The head of BHP Billiton’s planned spin-off company defended the timing of the demerger next year as commodity prices tumble to five-year lows.

Unveiling the name and logo as South32 Limited, Graham Kerr, the chief executive-elect, said yesterday shareholders had told him that the company would meet a need in the marketplace.

The transaction is poised to be the mining industry’s biggest ever spin-off.
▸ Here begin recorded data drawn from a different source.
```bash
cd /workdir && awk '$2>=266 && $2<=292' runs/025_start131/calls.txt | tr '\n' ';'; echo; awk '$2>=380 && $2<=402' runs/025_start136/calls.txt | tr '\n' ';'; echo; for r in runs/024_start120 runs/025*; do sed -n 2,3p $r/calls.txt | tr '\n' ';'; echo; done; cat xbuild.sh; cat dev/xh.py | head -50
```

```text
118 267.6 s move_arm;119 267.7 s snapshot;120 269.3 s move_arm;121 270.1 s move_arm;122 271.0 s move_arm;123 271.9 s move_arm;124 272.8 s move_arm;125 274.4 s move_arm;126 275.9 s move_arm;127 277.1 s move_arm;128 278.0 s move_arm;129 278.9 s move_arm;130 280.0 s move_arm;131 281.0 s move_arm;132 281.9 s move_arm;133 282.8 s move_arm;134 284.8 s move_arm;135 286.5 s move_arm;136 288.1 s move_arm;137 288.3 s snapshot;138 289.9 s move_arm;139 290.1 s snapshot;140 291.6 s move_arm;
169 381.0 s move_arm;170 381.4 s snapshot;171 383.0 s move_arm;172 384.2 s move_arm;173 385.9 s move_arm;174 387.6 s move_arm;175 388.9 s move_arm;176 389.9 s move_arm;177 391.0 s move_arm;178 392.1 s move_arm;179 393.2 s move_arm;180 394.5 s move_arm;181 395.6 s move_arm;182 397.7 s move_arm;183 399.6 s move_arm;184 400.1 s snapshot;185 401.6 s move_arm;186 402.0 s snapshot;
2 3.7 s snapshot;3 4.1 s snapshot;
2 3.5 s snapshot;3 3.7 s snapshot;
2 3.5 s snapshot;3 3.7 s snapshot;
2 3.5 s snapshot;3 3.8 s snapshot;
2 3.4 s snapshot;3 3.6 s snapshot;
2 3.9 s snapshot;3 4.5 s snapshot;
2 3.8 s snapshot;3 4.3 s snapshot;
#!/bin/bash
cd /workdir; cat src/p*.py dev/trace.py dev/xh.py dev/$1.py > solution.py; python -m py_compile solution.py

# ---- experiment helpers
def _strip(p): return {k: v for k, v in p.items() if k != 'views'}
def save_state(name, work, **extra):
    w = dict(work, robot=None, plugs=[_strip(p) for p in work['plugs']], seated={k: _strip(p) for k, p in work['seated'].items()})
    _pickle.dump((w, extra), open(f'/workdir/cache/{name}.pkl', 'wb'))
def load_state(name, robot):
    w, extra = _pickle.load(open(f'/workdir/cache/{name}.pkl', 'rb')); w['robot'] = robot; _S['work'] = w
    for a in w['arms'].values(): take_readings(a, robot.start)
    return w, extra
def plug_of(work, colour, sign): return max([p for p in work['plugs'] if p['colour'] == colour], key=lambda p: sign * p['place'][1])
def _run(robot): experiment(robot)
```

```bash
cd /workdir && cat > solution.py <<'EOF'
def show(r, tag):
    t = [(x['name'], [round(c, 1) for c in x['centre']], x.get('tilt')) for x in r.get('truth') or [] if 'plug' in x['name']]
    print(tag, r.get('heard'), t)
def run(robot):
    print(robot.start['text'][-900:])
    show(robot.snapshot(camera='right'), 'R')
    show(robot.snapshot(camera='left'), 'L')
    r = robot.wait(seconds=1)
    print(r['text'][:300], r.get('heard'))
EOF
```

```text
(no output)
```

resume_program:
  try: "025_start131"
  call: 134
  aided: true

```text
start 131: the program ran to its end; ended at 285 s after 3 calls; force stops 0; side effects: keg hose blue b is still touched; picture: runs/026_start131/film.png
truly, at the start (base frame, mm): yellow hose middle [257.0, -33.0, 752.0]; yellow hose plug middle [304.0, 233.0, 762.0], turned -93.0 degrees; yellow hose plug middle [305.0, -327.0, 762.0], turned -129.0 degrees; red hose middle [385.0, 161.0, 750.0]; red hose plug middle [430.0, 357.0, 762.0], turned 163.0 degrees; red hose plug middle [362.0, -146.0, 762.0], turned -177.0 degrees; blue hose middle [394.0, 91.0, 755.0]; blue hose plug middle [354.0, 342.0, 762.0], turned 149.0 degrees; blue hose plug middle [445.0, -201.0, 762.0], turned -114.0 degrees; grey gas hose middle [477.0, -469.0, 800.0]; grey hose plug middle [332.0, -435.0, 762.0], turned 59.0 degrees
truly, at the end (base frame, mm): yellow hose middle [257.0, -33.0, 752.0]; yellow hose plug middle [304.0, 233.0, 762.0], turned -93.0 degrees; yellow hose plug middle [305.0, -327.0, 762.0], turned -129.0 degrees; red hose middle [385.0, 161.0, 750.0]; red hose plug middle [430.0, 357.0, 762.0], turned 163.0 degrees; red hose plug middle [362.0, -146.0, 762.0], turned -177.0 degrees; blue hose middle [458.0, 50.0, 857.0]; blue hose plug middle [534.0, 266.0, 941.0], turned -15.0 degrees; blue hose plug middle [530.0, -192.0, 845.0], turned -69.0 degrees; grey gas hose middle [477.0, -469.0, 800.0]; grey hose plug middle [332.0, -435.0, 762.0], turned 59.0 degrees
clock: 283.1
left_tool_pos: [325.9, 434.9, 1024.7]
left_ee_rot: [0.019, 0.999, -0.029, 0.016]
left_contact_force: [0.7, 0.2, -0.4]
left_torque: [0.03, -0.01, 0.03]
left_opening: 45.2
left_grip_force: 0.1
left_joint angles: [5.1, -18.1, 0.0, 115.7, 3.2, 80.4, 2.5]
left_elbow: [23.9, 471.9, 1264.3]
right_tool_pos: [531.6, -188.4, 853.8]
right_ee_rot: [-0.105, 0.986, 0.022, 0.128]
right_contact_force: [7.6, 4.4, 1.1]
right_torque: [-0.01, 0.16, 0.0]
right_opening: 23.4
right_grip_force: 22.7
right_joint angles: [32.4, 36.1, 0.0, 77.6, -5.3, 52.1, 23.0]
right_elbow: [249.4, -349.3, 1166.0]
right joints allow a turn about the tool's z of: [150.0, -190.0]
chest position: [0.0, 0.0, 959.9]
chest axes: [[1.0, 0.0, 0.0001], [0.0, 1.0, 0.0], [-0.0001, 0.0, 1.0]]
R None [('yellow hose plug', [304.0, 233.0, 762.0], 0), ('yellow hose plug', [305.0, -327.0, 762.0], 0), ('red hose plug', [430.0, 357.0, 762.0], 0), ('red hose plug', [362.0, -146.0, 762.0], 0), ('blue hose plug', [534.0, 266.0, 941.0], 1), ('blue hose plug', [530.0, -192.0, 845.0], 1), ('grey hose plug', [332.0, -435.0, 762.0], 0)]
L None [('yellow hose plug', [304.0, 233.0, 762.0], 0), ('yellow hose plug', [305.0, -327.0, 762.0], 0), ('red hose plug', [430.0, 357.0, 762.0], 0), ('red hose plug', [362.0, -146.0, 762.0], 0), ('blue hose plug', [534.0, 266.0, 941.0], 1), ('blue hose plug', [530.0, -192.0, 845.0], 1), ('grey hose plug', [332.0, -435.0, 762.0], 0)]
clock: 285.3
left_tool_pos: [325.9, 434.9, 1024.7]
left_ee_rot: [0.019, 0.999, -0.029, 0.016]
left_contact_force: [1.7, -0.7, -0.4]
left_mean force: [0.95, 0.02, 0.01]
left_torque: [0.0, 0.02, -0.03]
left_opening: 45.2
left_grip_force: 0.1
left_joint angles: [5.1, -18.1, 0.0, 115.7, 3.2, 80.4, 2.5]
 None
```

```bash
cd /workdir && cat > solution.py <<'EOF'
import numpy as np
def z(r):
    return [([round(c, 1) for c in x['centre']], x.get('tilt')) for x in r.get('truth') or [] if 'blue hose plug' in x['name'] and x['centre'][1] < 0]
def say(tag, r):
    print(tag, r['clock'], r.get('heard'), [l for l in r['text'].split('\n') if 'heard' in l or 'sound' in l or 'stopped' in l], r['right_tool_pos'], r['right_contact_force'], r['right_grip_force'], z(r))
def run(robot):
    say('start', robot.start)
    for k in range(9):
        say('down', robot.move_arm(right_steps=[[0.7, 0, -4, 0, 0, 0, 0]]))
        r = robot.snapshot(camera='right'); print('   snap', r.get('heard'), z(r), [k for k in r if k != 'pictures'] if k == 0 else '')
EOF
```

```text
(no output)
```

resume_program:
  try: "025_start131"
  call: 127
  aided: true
Perth-based South32 may be worth $16 billion (R181bn) at listing, according to Credit Suisse Group.

Named after the circle of latitude that passes through Western Australia and South Africa, the new company might in future seek to expand its range of operations, Kerr said.

“It’s not going to be constrained to the places that it currently operates,” he said.

The name was plucked from a list of 20 suggestions proposed by an employee, he said.

The world’s biggest mining firms are reshaping their portfolios as prices slump and after a decade-long $626bn acquisition spree brought write-downs to management exits.

Vale, the largest iron ore producer, says the potential sale of a stake in its base metals unit, valued at as much as $35bn, is already drawing attention from investors.

The new company’s operations will include Australia’s Cannington mine, the world’s largest silver and lead operation. It will also be the dominant global manganese ore player, the seventh-biggest alumina producer and ninth-largest nickel firm, according to Macquarie Group estimates.

“This will be a very strong, sizable company,” Kerr said.

Melbourne-based BHP would seek an additional share listing in London for the spin-off, after UK investors complained they might be barred from owning the new stock, it said in October.

The new firm will have its primary listing in Australia and a secondary listing in South Africa.

BHP Billiton is shedding the collection of smaller assets to prioritise its most lucrative iron ore, copper, coal and petroleum operations that stretch from Australia to the Americas, along with a potential potash unit in Canada. Shareholders would vote in May on approving BHP Billiton’s demerger.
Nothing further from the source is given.